Mercyhealth operating room technician Kathryn Cadwallader ran a bone screw through a hole in a surgical pin and hit pay dirt on one of two ends of a broken fibula she was fusing Friday morning.

Cadwallader had never tried drilling or screwing together a bone. But as an OR tech, she supports orthopedic surgeons who fuse and repair broken bones.

This ankle bone Cadwallader was repairing was a “sawbone,” a simulated bone of manmade materials. And the work she was doing was in a rolling bone surgery lab parked on Mercy Hospital and Trauma Center’s helicopter tarmac in Janesville.

The lab, a spacious semitrailer tow-along run by medical supply manufacturer Stryker, was in temporary residency at the hospital Friday.

Surgeons later would train there, too, using Stryker’s surgery tools and equipment on real human limbs from cadavers that Stryker supplies.
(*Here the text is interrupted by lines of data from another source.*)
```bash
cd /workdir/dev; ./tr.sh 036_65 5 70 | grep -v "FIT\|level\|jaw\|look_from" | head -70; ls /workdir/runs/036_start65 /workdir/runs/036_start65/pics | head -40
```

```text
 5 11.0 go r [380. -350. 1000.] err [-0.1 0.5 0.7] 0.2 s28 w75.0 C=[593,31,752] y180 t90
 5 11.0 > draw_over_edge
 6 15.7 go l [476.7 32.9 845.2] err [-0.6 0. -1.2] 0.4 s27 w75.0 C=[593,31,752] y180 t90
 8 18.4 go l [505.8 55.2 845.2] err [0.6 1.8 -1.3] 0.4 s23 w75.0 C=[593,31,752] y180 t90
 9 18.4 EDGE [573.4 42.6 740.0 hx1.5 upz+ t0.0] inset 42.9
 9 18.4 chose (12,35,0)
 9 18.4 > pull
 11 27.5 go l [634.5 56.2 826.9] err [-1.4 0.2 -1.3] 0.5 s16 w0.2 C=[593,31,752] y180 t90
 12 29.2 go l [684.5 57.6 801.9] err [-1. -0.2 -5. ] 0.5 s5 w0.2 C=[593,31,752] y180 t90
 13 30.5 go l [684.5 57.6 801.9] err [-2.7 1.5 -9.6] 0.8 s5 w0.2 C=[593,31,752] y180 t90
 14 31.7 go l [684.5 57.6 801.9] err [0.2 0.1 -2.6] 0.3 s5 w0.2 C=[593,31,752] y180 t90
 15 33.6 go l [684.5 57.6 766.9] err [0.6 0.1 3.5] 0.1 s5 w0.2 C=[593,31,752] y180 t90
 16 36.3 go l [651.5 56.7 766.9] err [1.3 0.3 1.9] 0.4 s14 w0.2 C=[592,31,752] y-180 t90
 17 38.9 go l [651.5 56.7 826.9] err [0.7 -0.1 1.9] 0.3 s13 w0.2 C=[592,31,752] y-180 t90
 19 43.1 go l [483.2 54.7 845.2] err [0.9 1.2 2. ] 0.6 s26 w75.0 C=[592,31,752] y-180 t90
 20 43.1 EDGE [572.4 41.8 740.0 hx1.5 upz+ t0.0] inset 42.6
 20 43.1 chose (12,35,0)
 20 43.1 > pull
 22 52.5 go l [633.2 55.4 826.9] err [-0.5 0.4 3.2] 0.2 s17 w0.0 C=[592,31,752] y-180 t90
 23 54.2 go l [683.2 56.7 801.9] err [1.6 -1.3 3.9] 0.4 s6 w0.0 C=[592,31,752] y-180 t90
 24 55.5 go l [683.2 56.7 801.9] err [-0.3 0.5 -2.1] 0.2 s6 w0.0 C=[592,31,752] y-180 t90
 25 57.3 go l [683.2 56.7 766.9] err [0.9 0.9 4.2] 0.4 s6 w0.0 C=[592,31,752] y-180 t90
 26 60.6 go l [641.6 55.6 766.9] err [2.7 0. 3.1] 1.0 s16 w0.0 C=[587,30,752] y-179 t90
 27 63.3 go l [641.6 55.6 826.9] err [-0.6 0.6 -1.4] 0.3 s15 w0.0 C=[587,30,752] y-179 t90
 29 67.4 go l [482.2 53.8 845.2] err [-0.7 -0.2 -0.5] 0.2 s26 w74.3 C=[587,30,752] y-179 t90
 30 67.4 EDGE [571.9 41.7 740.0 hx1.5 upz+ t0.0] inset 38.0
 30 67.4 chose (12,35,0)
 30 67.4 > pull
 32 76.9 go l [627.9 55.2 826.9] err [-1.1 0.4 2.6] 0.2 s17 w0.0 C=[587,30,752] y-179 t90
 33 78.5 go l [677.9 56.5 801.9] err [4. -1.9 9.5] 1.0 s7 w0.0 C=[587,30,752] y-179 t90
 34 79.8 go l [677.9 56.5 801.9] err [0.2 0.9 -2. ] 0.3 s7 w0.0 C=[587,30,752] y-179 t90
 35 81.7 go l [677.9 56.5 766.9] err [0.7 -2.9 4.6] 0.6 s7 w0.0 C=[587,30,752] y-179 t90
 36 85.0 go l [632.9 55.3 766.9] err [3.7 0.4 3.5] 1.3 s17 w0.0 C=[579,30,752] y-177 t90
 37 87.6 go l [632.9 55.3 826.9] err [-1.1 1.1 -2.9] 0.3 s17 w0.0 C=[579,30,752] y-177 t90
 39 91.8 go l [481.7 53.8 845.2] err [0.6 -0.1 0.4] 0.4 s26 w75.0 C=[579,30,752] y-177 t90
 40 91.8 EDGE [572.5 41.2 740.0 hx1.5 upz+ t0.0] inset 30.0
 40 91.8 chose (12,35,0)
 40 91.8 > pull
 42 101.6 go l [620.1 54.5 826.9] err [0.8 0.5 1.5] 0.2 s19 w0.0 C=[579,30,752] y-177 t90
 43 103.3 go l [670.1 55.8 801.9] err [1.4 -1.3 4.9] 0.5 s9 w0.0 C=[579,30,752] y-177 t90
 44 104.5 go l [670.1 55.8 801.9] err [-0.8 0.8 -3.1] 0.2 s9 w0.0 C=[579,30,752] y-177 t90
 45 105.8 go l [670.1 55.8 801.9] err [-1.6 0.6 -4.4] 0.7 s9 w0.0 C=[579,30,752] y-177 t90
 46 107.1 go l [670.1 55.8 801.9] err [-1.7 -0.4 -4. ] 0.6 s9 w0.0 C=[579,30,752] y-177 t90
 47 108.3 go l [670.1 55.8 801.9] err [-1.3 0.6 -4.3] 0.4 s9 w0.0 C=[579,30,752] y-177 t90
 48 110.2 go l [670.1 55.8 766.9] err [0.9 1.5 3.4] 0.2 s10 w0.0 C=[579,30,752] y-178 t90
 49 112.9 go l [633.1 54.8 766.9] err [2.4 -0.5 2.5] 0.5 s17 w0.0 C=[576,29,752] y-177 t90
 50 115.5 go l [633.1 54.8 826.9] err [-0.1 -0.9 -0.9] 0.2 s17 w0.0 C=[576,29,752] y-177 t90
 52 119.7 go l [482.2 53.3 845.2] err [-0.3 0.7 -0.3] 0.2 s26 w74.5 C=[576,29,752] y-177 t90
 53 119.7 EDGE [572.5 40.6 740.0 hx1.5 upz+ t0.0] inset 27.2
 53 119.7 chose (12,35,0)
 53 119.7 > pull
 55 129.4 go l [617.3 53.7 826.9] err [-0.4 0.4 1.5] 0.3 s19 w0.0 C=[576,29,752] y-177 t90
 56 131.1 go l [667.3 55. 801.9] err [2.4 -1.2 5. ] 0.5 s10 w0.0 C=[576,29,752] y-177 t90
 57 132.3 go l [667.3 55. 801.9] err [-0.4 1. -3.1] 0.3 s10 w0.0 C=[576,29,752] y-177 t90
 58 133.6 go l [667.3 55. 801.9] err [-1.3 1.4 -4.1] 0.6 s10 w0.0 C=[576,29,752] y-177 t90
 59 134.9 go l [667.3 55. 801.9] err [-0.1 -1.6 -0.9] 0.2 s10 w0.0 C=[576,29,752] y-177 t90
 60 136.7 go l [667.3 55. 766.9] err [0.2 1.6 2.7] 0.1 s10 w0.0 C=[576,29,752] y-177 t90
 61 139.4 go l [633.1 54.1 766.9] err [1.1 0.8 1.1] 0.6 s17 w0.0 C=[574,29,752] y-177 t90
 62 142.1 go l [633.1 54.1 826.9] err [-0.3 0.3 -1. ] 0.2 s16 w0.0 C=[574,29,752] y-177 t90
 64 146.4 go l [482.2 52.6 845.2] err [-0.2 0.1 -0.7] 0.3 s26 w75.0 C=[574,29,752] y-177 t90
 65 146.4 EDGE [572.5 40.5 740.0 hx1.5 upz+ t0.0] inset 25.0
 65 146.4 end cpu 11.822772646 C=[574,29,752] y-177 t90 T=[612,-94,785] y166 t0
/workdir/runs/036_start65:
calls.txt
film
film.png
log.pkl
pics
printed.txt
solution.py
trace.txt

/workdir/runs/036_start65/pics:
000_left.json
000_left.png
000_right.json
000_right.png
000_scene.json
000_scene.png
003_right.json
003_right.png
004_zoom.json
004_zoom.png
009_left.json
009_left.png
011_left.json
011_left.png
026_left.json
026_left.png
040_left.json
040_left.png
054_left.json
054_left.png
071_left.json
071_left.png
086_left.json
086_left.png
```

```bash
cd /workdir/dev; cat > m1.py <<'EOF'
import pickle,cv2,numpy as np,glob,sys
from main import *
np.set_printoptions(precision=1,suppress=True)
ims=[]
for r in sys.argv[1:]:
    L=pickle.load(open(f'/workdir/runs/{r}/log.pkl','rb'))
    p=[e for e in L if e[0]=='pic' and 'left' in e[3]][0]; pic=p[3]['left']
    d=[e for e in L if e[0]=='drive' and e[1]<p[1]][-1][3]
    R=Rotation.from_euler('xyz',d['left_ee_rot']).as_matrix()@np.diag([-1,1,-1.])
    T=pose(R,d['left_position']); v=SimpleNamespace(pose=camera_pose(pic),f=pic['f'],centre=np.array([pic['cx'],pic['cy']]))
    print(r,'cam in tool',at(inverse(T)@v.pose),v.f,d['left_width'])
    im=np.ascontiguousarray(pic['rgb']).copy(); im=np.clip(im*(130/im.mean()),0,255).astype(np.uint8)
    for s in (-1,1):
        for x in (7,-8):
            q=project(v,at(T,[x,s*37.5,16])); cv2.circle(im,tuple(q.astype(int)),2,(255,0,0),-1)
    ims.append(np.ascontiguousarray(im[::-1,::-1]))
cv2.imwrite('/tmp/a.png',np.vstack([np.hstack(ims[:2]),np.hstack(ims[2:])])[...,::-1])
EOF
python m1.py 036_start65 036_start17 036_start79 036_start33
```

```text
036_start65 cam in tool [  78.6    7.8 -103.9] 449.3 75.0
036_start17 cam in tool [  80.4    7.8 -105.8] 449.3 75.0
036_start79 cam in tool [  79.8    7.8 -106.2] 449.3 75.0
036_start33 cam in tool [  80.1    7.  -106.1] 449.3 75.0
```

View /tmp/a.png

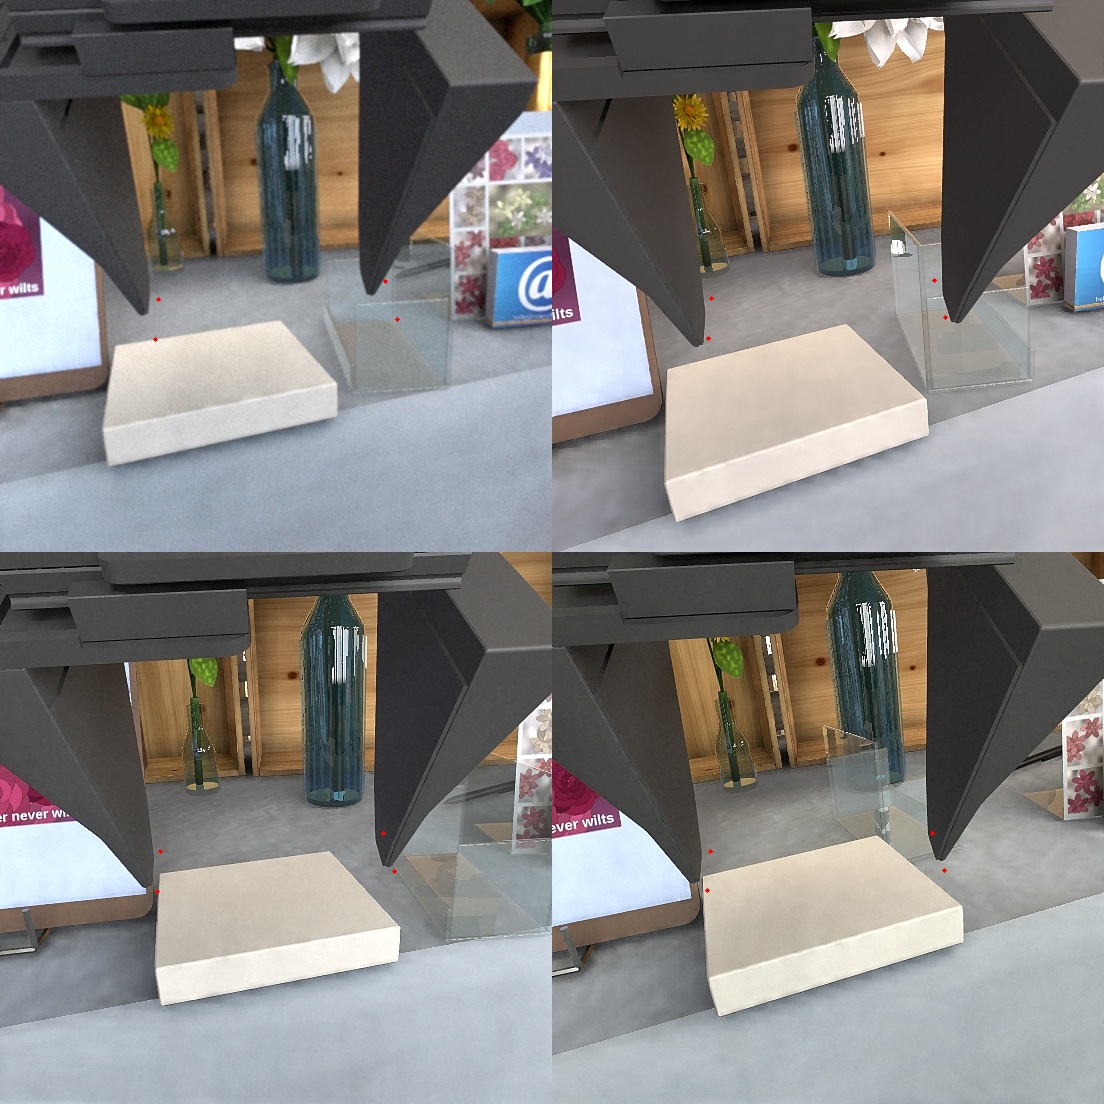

The exercises were geared to help surgeons learn to use different tools to mend breaks more complex than simple fractures.

Cadwallader and her training partner, lead OR nurse Mandi Holcomb, were taking a walk in the surgeons’ shoes. Mercyhealth Surgical Services Manager John Arend said the experience let them feel with their own hands the work of the surgeons they assist.

“It’s a good experience for them to get that same feel that a surgeon experiences,” he said.

Cadwallader and Holcomb have aided in such ankle surgeries, which Arend said hospitals deal with weekly—and even more often as winter’s slip-and-fall season descends. But neither has drilled into a bone or set screws during a surgical repair. They most often get a bird’s eye view of imaging equipment that monitors a surgery to straighten out or surgically fuse bones.

Cadawallader said running a screw into a bone—even a manmade one—wasn’t like what she’d anticipated.

“It was different doing this myself. More difficult than you’d imagine,” she said. “You get an appreciation for their (surgeons’) work.”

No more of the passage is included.